Ministry of Power: With a ₹39,832 crore targeted investment, it aims to monetise assets of Powergrid for more than ₹7000 crore in the first phase. These assets, which are mainly High Voltage Transmission lines and substations, are held by Powergrid in the form of Special Purpose Vehicles (SPVs). Key entities whose assets have been considered are NHPC, NTPC and SJVNL who own the bulk of the hydel assets and NTPC (under Ministry of Power) and NLC (under Ministry of Coal) that own renewable assets. The proceeds from the asset monetization would be deployed by Powergrid in their new and under-construction projects. The government plans to monetise the assets of state-owned power companies like NTPC and REC through the InvIt model, and half the proceeds may go into strengthening state transmission and distribution infrastructure. Asset recycling is a key strategy of the Government of India to release the capital invested in operational assets and the proposed InvIT of Powergrid would attract both domestic as well as global investors including sovereign wealth funds. The government had approved liquidity support packages involving one-time loans of about ₹1,30,000 crore from Power Finance Corporation (PFC) and Rural Electrification Corporation (REC) to discoms, to clear their overdue payments

Ministry of Petroleum and Natural Gas: It has identified non-core assets worth ₹24,462 crore for monetisation which includes assets from Indian Oil Corporation (IOC), Gas Authority of India Ltd (GAIL) and Hindustan Petroleum Corporation Ltd (HPCL) through the InvIt route. The government is looking to monetise operating infrastructure assets, to finance new infrastructure development. Some of the assets include 2 hydrogen-generating units in Gujarat and some ESG assets like effluent treatment plants, sulphur recovery units, water treatments plants etc., from IOC, worth about ₹10,000 crore. The Dhabhol-Bengaluru pipeline(1414km), Dahej-Uran-Panvel-Dabhol (815km) pipeline worth ₹5,000 crore from GAIL and HPCL’s product pipeline from Mangalore-Hassan worth ₹2,500 crore and more assets are being identified. This will help GAIL to mobilise over ₹20,000 crore through this route that could be helpful in developing new pipeline infrastructure.

Apart from the above mentioned assets the government is planning to raise ₹28,747 crore from Mining, ₹28,900 crore from warehousing and investments worth ₹15,000 crore in urban real estate.

Factors to consider

There is no need to outrightly sell assets for monetisation. There are several viable commercial models to facilitate this objective through adequate upfront premiums, regular revenue shares, standard service delivery parameters with defined penalties and termination clauses in the contract. Asset monetization can be taken up through two methods classified as Direct Contractual Approach which mean direct contract between public and private partner or the PPP model which consists of OMDA (Operation Management Development Agreement) and ToT( Toll Operate Transfer) and other method is Structured Financing Models which consists of investment in InvITs, Real Estate Investment Trust (REIT) and Asset-Backed Securitisation (ABS). Adoption of any model would depend upon various factors viz. asset profile, objectives for monetisation, expectations of sponsor and investors etc. The most optimal or selected model, could hence very well be one of the above or a hybrid structure. It just needs to be structured correctly to achieve a win-win scenario for all: the government, the investor and the public.

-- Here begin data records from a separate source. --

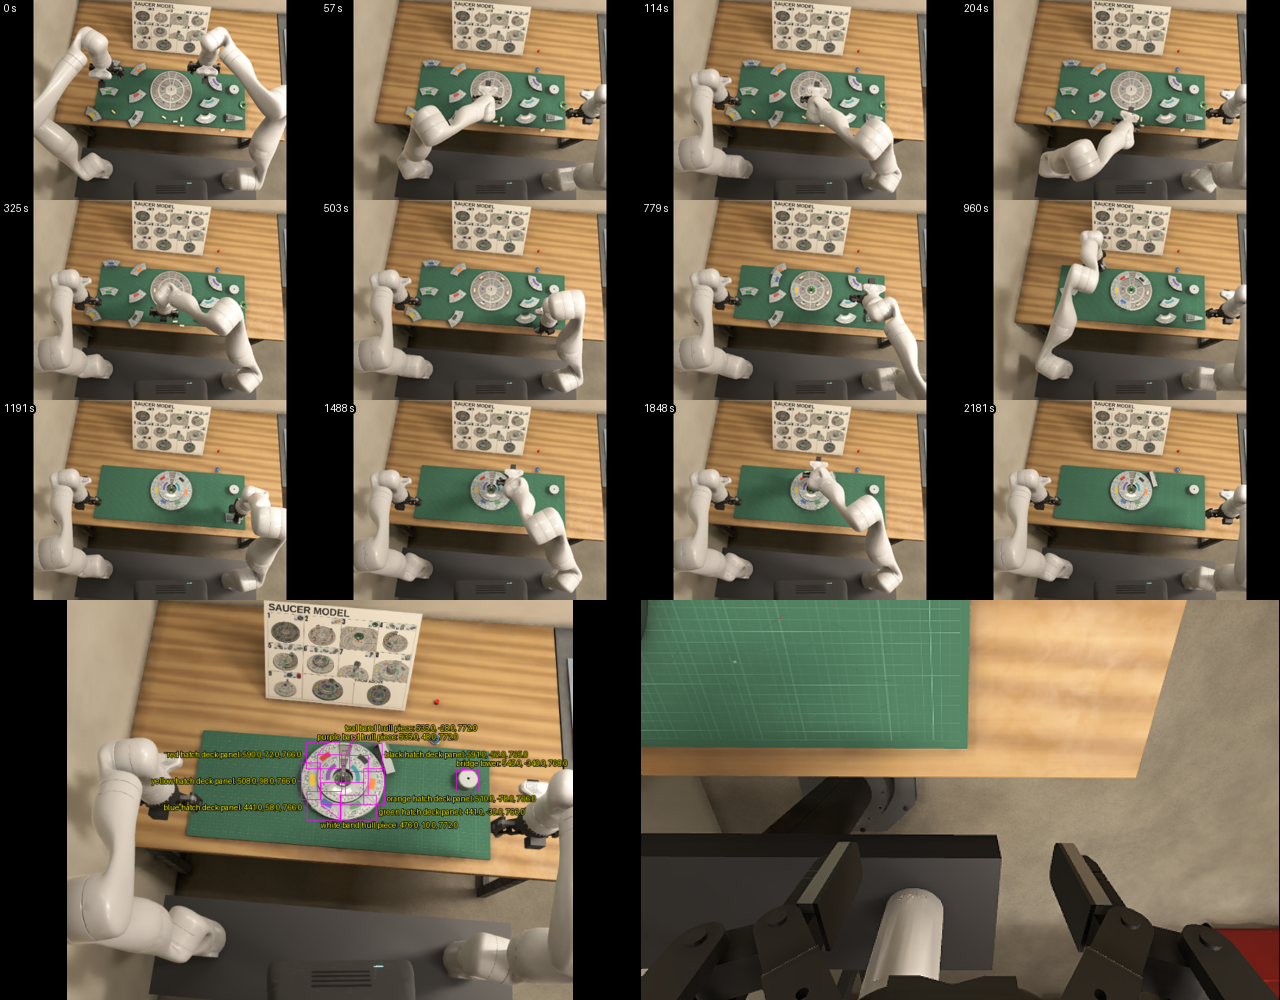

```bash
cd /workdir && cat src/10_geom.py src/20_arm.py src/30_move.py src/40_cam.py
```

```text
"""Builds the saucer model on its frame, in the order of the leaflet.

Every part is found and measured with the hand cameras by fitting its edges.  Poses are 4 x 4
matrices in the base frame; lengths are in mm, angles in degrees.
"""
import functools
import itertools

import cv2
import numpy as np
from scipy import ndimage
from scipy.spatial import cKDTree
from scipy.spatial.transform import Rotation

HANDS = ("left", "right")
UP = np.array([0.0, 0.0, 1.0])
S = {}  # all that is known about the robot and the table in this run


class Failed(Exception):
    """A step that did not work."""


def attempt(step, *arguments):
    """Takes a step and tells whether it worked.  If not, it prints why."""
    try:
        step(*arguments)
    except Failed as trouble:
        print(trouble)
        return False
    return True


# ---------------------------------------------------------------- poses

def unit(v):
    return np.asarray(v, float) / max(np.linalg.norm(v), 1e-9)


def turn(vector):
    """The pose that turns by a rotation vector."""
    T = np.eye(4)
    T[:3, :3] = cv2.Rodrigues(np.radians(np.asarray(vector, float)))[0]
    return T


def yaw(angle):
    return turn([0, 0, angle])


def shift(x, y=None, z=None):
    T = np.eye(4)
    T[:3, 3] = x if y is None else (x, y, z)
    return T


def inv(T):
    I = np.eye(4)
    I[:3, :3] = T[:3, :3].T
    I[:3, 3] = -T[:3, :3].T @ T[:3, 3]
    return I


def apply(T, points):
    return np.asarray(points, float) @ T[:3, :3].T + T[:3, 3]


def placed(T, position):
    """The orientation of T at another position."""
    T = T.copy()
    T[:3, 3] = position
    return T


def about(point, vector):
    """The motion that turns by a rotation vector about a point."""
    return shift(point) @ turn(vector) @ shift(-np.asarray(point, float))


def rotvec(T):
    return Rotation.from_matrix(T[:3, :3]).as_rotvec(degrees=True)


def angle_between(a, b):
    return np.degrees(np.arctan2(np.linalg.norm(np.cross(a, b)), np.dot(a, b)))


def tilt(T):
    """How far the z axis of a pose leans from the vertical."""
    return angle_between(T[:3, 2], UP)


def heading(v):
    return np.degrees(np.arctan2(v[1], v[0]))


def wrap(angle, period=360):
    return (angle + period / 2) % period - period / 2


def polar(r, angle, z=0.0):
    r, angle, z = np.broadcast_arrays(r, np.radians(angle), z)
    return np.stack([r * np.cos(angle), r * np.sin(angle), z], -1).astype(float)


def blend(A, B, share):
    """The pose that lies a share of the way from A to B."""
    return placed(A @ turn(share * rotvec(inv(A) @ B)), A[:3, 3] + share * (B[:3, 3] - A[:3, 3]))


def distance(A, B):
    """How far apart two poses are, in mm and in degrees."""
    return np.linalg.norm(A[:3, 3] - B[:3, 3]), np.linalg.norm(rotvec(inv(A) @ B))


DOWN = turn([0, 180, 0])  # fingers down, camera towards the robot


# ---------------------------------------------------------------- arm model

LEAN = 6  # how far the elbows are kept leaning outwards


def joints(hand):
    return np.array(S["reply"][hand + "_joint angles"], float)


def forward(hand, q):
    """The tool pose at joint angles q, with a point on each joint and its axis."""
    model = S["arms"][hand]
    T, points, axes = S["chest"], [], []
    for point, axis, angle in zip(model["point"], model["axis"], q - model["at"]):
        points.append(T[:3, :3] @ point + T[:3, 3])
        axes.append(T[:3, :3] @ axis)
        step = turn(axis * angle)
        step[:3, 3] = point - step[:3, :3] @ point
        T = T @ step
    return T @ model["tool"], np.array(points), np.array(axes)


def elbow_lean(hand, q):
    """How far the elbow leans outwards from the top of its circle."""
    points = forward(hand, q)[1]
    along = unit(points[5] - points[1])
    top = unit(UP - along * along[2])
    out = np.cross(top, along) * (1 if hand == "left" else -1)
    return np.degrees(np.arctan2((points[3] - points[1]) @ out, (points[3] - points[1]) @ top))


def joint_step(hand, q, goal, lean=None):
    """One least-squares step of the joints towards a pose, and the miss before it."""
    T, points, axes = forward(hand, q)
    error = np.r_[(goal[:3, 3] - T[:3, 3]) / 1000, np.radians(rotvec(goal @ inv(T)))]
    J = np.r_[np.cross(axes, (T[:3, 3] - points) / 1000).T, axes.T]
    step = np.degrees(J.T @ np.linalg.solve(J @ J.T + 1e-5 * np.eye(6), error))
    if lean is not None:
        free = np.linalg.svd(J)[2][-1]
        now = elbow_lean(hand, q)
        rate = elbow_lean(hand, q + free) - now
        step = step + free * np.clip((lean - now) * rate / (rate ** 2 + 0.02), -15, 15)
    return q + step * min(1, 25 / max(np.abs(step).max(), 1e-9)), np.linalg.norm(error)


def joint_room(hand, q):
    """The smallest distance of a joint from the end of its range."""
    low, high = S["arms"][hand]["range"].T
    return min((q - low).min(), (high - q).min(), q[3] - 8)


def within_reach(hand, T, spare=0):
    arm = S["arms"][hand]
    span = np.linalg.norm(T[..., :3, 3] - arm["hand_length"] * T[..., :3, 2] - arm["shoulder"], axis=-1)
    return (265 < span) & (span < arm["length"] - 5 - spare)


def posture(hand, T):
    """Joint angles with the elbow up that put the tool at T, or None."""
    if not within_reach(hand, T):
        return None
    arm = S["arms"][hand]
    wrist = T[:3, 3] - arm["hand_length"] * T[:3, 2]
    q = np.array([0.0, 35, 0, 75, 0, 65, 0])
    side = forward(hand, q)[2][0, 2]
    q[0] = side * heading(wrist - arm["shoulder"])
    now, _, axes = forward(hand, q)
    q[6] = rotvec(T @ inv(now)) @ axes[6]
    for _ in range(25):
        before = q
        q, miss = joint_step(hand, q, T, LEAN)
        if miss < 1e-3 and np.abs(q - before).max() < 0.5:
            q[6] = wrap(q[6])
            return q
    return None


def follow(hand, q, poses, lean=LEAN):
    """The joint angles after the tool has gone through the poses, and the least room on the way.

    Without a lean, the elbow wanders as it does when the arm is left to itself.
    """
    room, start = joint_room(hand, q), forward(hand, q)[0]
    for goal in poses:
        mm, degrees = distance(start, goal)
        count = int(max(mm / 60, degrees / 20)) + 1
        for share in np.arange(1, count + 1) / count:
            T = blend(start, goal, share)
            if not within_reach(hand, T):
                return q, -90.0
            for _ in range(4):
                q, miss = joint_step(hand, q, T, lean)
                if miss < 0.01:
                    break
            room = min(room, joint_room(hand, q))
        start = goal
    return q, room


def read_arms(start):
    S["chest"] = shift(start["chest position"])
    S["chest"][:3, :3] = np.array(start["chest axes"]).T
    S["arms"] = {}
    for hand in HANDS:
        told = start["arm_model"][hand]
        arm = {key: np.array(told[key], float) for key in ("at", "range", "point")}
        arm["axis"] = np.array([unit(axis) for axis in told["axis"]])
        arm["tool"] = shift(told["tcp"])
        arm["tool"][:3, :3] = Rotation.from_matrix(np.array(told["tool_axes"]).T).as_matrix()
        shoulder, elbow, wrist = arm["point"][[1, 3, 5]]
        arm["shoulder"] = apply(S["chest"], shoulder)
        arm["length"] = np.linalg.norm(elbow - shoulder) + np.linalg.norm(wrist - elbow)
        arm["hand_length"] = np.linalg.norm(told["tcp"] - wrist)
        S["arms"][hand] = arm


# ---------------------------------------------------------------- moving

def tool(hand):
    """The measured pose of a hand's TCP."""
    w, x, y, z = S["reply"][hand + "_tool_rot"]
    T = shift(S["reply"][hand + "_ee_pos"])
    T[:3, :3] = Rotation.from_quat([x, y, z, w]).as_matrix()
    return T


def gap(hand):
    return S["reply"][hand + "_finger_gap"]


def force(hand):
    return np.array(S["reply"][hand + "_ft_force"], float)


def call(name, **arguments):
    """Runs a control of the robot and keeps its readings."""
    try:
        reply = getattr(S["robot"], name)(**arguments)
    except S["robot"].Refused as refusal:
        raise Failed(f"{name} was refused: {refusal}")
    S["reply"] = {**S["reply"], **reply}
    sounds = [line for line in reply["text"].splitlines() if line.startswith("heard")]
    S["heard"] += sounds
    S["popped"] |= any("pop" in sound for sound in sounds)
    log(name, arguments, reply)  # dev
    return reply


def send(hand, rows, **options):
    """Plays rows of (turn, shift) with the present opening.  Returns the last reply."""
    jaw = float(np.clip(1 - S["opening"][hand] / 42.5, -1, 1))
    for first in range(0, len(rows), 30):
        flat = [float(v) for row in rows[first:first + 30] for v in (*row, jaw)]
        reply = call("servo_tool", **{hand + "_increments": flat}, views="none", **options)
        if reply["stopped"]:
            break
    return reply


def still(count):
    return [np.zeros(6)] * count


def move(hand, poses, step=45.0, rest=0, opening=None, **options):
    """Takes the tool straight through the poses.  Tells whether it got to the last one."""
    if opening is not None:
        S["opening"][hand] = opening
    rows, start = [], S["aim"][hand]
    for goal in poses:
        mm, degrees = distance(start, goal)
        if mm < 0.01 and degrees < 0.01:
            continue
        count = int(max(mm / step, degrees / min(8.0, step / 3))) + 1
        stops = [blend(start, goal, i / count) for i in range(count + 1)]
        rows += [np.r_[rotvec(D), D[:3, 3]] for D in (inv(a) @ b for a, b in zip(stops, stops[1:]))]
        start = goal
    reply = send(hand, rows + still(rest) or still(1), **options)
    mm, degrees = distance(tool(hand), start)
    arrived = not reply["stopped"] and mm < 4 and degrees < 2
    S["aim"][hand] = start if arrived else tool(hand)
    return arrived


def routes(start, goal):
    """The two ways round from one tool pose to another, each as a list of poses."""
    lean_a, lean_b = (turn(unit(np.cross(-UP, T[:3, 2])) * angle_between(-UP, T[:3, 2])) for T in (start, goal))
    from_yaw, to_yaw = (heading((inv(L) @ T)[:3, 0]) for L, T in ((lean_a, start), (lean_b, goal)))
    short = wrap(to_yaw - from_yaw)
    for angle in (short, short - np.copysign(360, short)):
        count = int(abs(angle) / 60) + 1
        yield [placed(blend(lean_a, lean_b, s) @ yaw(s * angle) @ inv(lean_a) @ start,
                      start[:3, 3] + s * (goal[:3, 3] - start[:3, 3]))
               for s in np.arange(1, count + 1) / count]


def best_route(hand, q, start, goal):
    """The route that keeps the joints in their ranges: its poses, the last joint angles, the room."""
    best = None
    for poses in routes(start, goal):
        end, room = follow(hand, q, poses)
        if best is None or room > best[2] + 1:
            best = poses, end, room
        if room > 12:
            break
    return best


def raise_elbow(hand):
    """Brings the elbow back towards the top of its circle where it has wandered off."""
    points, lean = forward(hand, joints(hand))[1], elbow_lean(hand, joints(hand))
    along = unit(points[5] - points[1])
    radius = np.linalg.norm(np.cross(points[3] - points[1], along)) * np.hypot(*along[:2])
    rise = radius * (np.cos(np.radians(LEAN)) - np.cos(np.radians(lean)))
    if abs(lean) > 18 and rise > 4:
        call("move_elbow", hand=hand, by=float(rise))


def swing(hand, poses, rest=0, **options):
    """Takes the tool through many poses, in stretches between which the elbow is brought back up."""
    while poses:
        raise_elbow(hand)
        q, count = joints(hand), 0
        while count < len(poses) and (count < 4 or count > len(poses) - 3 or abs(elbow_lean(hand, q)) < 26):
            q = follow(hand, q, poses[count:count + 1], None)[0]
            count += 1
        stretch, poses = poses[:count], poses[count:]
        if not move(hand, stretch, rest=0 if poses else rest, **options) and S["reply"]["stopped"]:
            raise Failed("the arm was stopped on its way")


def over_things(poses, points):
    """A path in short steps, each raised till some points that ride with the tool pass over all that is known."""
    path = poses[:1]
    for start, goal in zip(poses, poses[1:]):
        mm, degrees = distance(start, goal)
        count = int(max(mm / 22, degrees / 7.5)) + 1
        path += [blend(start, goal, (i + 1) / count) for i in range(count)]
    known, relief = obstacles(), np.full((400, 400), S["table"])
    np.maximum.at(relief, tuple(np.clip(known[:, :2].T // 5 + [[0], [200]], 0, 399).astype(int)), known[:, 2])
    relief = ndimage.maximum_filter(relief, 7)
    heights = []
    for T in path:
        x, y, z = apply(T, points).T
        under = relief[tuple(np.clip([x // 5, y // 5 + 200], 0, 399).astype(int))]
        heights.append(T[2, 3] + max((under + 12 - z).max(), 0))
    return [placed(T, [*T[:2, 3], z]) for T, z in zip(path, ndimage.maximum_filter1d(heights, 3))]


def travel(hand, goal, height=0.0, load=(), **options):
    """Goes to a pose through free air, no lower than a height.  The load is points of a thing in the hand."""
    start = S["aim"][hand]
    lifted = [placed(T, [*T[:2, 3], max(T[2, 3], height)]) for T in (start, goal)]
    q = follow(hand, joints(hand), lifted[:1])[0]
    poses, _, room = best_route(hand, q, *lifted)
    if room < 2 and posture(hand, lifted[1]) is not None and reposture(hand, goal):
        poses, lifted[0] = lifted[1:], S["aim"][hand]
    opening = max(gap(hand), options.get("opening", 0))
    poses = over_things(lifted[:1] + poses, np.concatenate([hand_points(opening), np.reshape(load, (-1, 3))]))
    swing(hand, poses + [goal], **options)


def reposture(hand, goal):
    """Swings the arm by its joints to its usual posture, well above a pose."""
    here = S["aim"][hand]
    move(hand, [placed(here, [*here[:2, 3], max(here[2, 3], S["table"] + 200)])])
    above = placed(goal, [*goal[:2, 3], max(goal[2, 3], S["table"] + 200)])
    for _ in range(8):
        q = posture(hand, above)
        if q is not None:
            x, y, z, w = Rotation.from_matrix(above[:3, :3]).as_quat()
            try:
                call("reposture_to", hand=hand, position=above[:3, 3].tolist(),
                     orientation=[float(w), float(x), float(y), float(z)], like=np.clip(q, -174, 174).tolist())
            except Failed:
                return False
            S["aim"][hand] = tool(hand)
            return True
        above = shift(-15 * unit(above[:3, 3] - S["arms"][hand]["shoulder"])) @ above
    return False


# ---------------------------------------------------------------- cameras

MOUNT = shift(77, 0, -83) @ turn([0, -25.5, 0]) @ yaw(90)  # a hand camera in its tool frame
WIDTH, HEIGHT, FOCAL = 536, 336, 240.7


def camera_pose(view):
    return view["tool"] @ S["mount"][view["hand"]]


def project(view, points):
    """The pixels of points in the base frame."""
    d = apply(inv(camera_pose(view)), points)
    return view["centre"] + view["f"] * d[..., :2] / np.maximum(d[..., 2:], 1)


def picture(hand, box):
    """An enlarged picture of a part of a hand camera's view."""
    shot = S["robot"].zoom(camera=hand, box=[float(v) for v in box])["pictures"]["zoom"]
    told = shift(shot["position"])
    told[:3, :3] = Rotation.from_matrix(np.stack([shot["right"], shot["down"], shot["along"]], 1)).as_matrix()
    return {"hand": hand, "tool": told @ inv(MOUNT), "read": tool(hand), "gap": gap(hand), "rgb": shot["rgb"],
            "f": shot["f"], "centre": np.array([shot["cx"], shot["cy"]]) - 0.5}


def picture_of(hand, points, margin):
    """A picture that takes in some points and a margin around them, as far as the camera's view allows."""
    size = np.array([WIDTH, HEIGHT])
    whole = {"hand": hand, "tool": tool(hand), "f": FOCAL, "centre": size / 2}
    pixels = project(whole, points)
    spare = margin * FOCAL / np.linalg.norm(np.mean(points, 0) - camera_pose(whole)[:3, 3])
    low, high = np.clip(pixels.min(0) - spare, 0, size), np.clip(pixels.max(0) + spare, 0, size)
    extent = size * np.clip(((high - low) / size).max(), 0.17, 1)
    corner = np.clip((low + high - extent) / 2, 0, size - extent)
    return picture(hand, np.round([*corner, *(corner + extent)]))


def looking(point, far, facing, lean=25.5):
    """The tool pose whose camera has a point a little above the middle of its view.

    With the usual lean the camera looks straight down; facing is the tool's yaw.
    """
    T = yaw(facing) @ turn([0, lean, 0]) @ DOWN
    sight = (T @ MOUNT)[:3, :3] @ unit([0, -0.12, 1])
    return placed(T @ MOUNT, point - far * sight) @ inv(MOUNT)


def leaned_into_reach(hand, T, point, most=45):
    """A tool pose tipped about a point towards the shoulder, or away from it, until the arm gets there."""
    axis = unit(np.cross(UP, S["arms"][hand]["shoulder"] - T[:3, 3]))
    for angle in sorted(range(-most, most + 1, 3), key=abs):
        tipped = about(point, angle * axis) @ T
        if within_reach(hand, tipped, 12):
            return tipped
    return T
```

With asset monetization, the revenue proceeds can be reinvested in new infrastructure without resorting to public debt while better maintaining the existing infrastructure facility. It also leads to a comprehensive modernization drive with innovative techniques and ideas replacing the obsolete ones. But this is a sensitive decision-making process that needs to consider the correct valuation of the assets, the future infrastructure needs of the country and the private sector’s ability to fulfil the targeted objective. Equally important is the willingness of the citizens to accept management of public infrastructure in private hands. Their grievances, if any, need to be promptly answered by the operating private player.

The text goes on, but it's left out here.